The Wife & I Discuss Sex Toys

A month ago I got a Twitter direct message (DM) from the loverly @maniacalmom saying she was headed to Vegas, “send me your mailing address and I’ll send you a care package when I get back.”

Truth be told, I get random DMs on Twitter once in a blue moon but nothing like that. While I love my girl and her blog, I didn’t really know what to do with that DM or how to respond, so I just didn’t.

Two weeks later she sends another DM saying “I’m back – send me your address and I’ll send your care package.”

“Ummm….I’m a bit scared.
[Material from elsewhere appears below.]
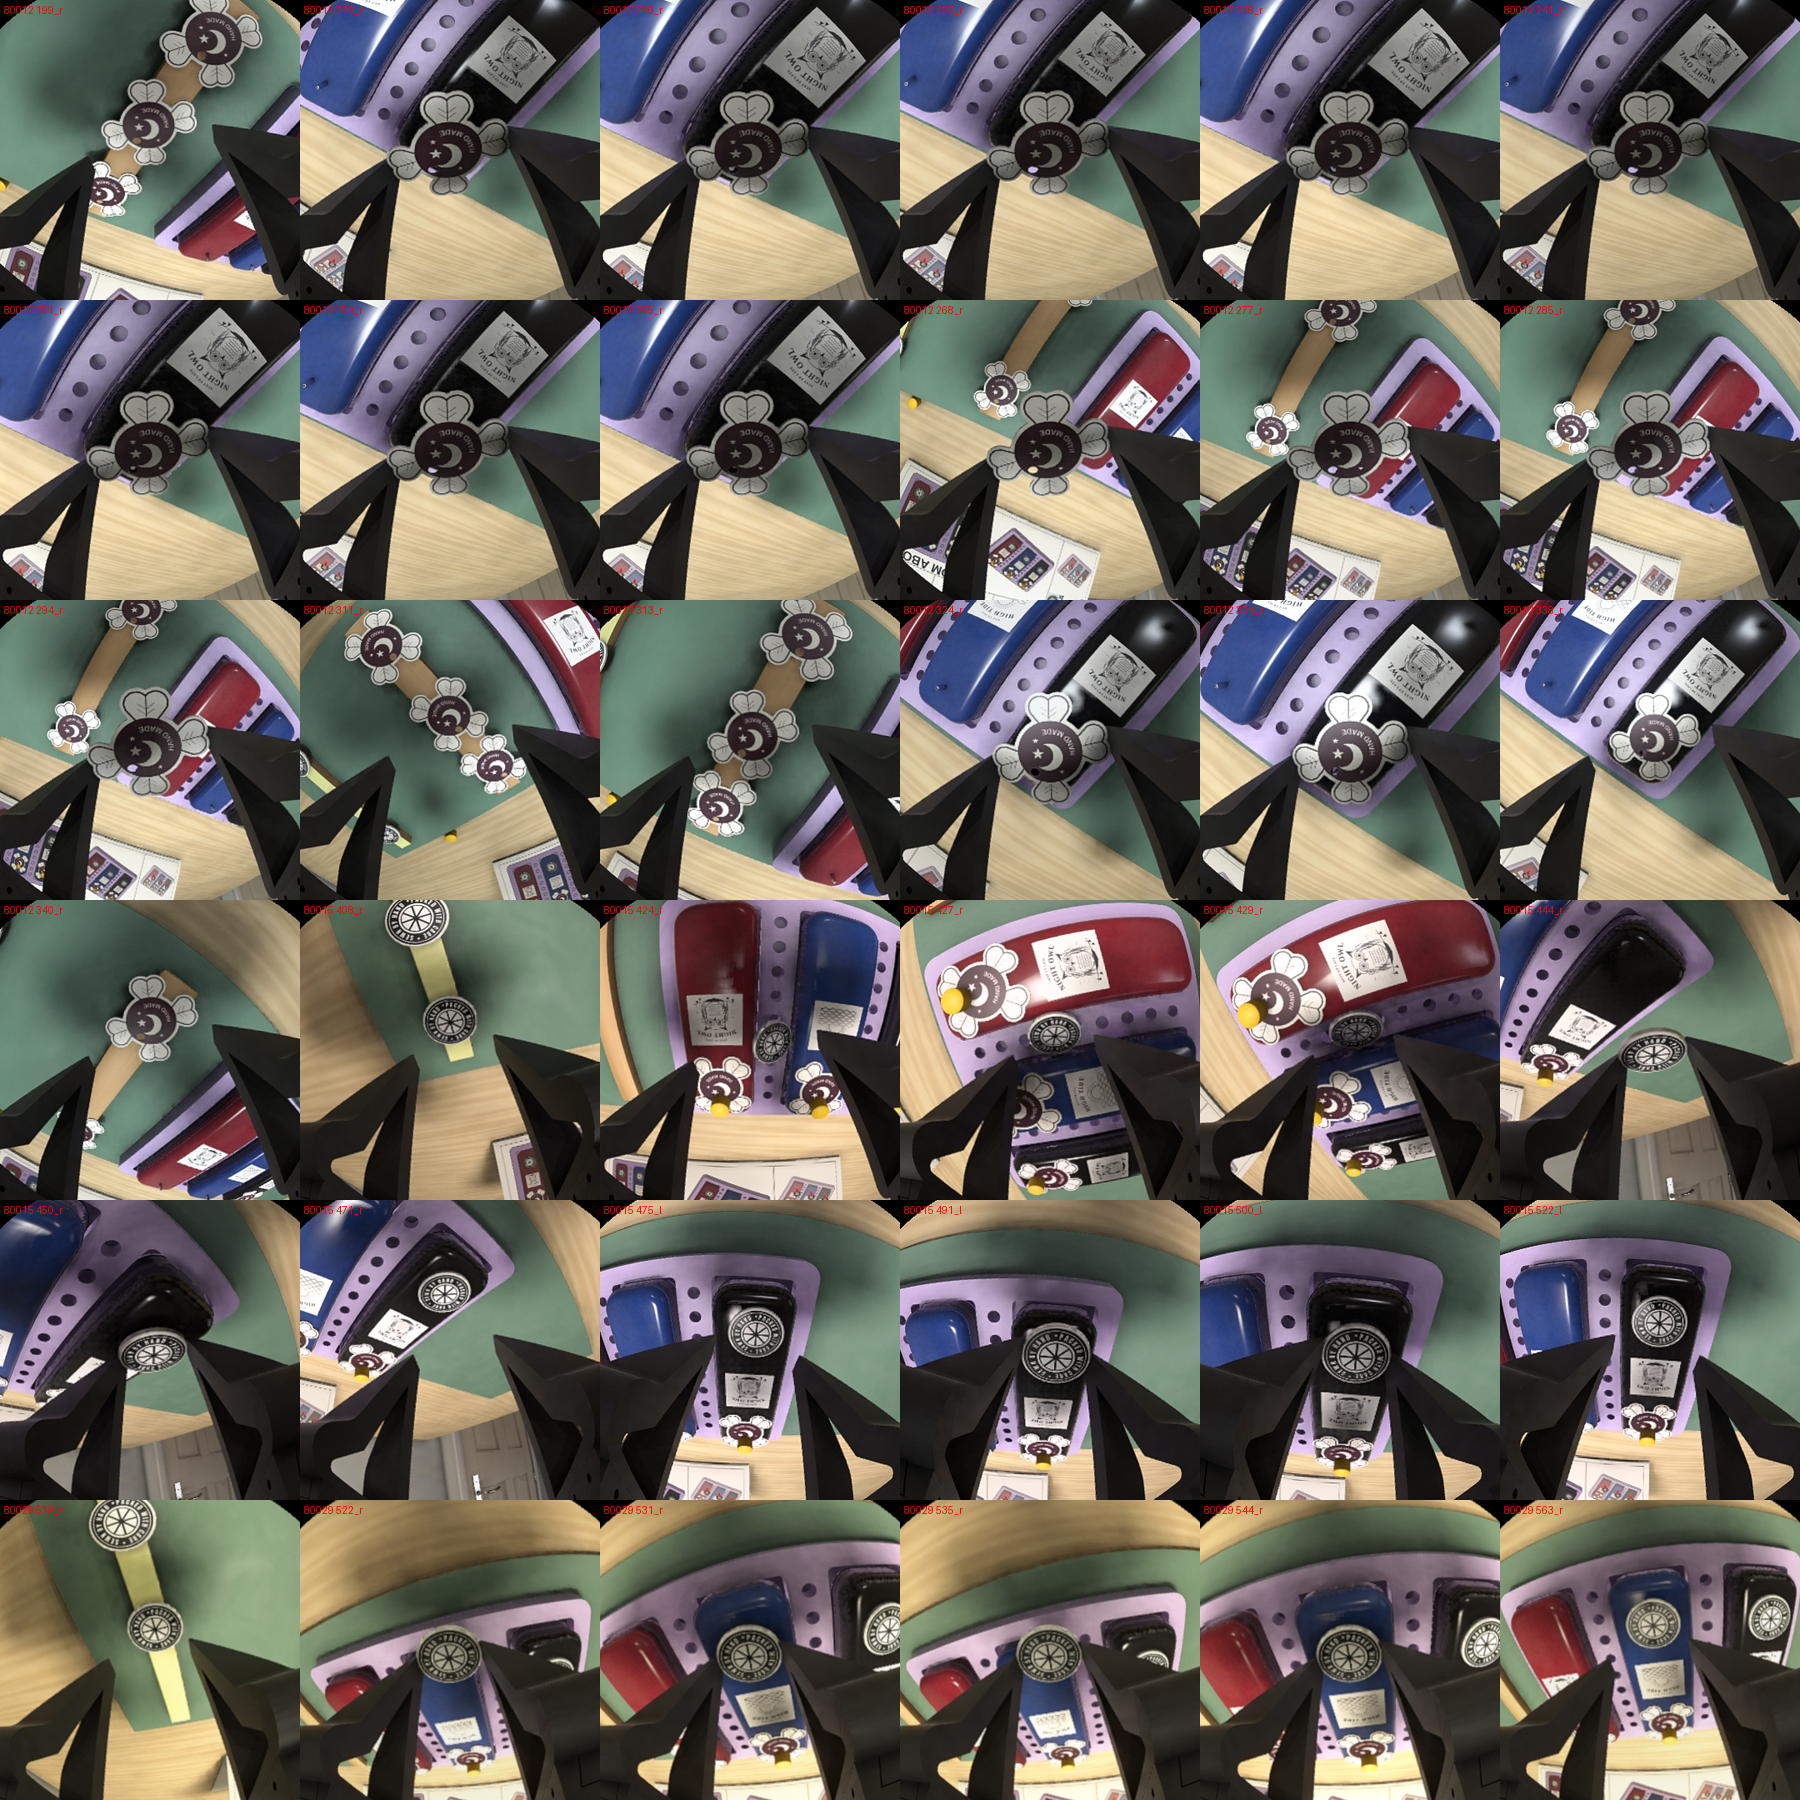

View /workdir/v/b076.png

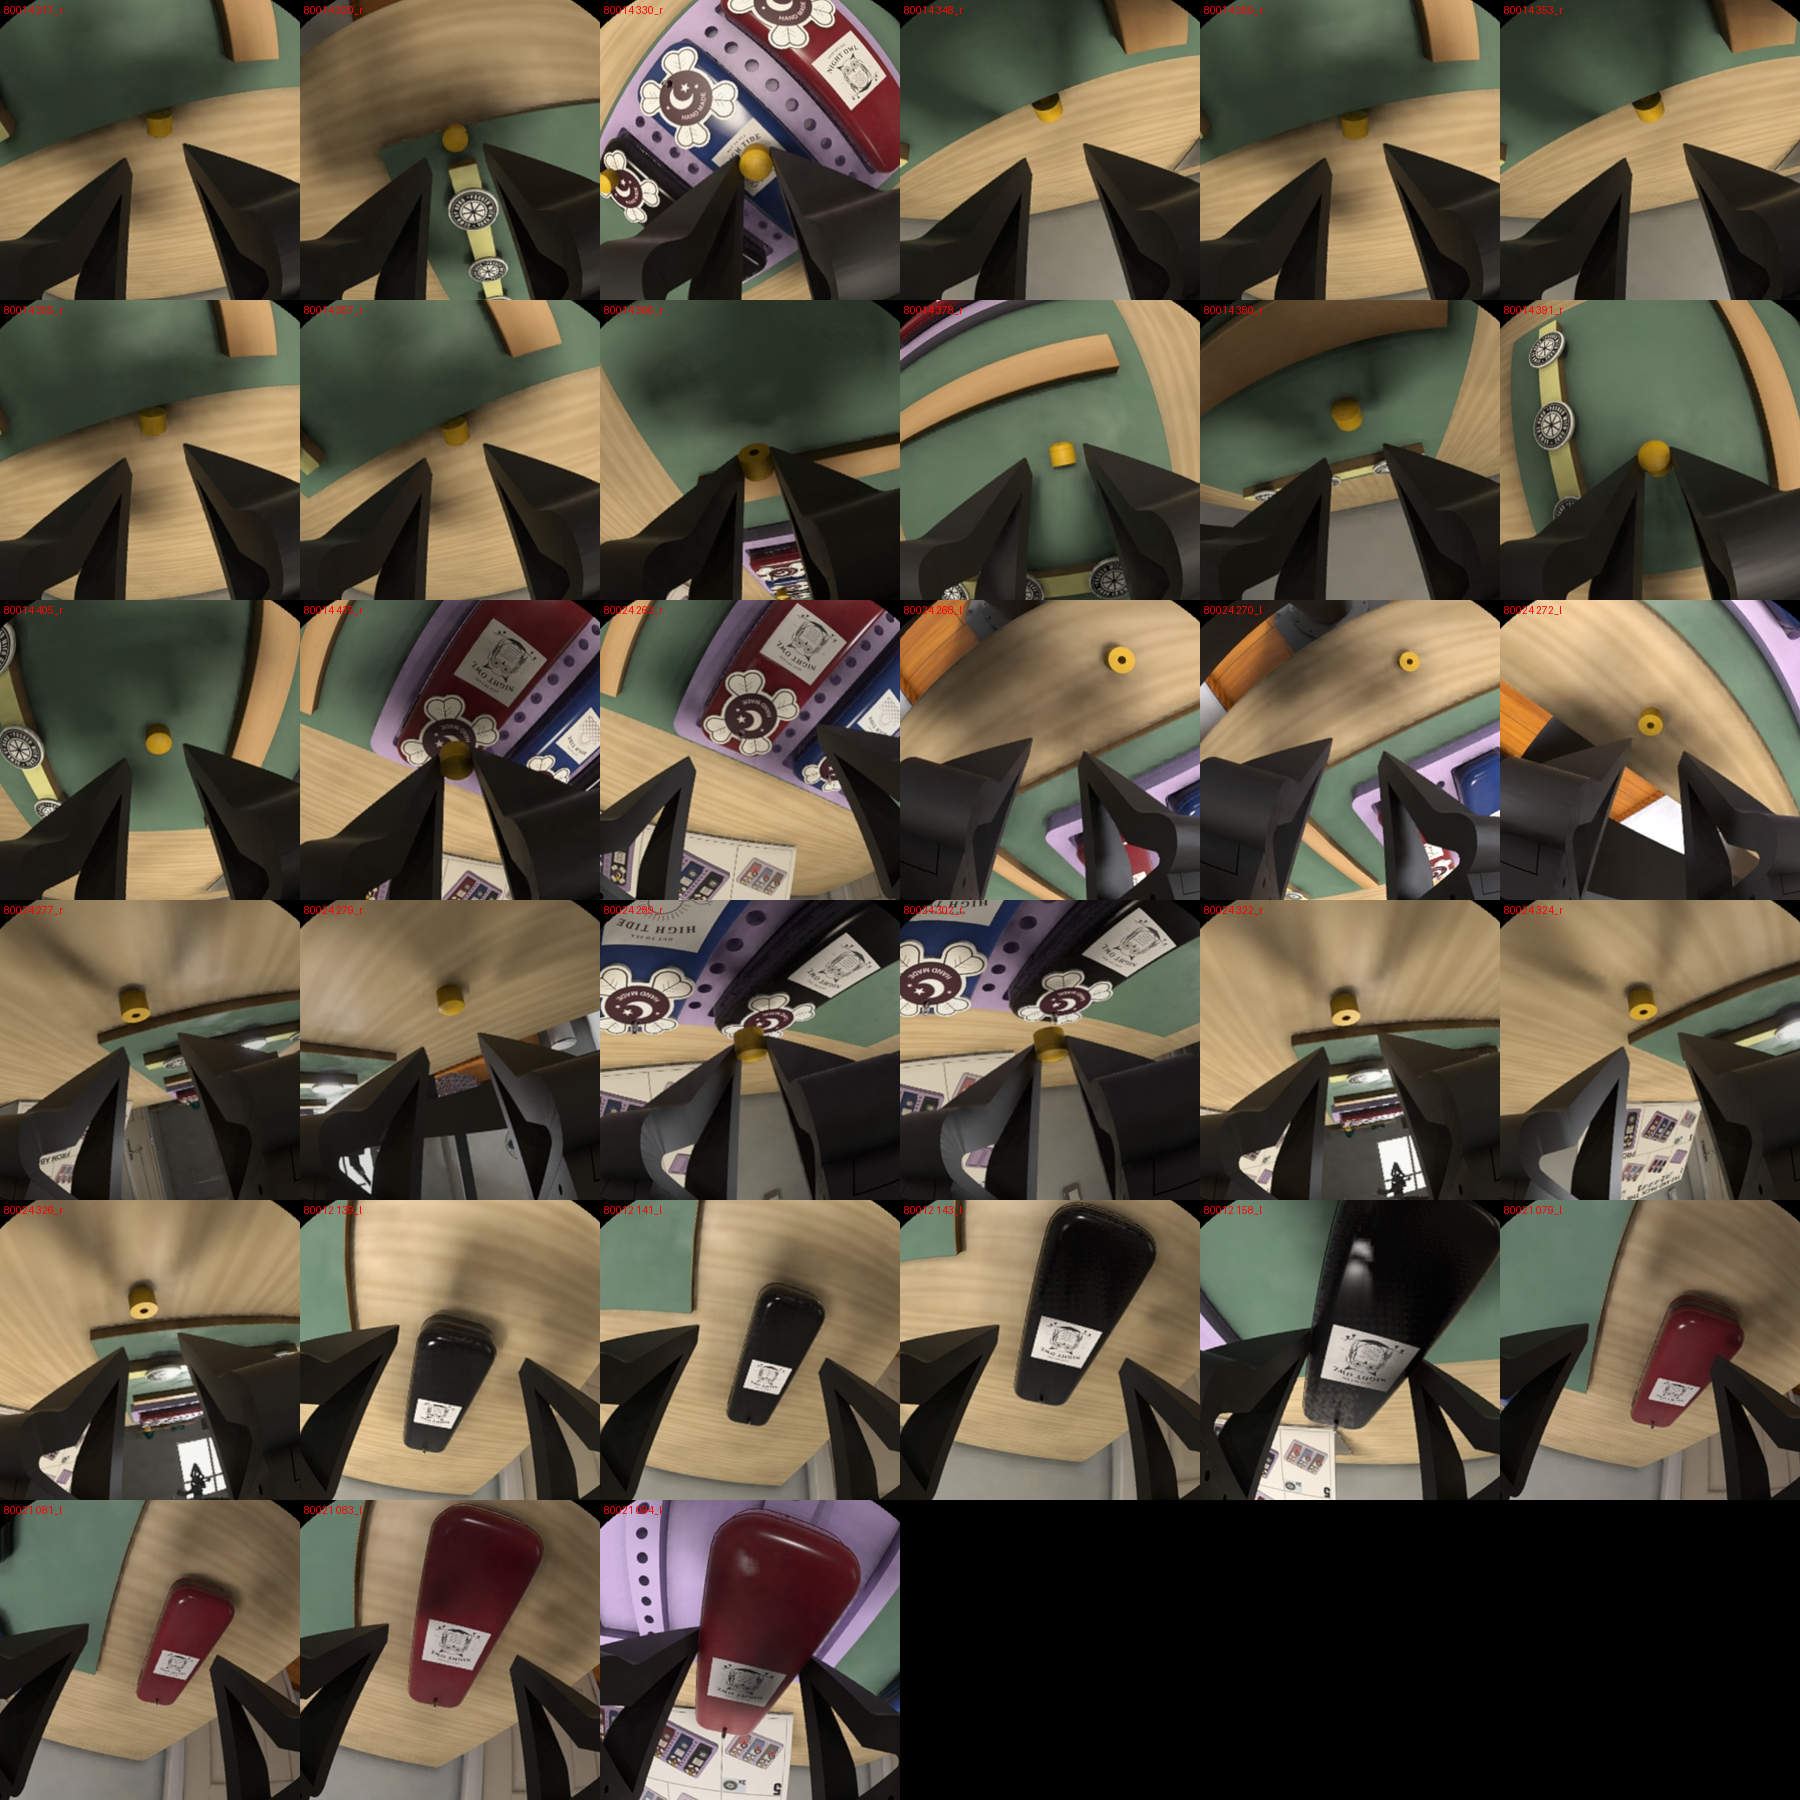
Are you going to show up, throw me in a well, tell me ‘it rubs the lotion on its skin or else it gets the hose again’ and then wear me?” I politely asked?

Then I get her virtual business information which looked legit and I folded…I sent my address and today we got the package!!

Wife: “Wow…now who the hell is this woman again?,” she asks as she looks at the package contents strewn across the table while keeping a constant eye on the stairs for any prying eyes from the little nippers.

Me: “She’s that lady on Twitter who said she wanted to send us some gifts after her…”

Wife: “What the hell is this?”

Me: “I can’t tell from the plastic, but it looks like it’s shaped perfectly to fit around my…”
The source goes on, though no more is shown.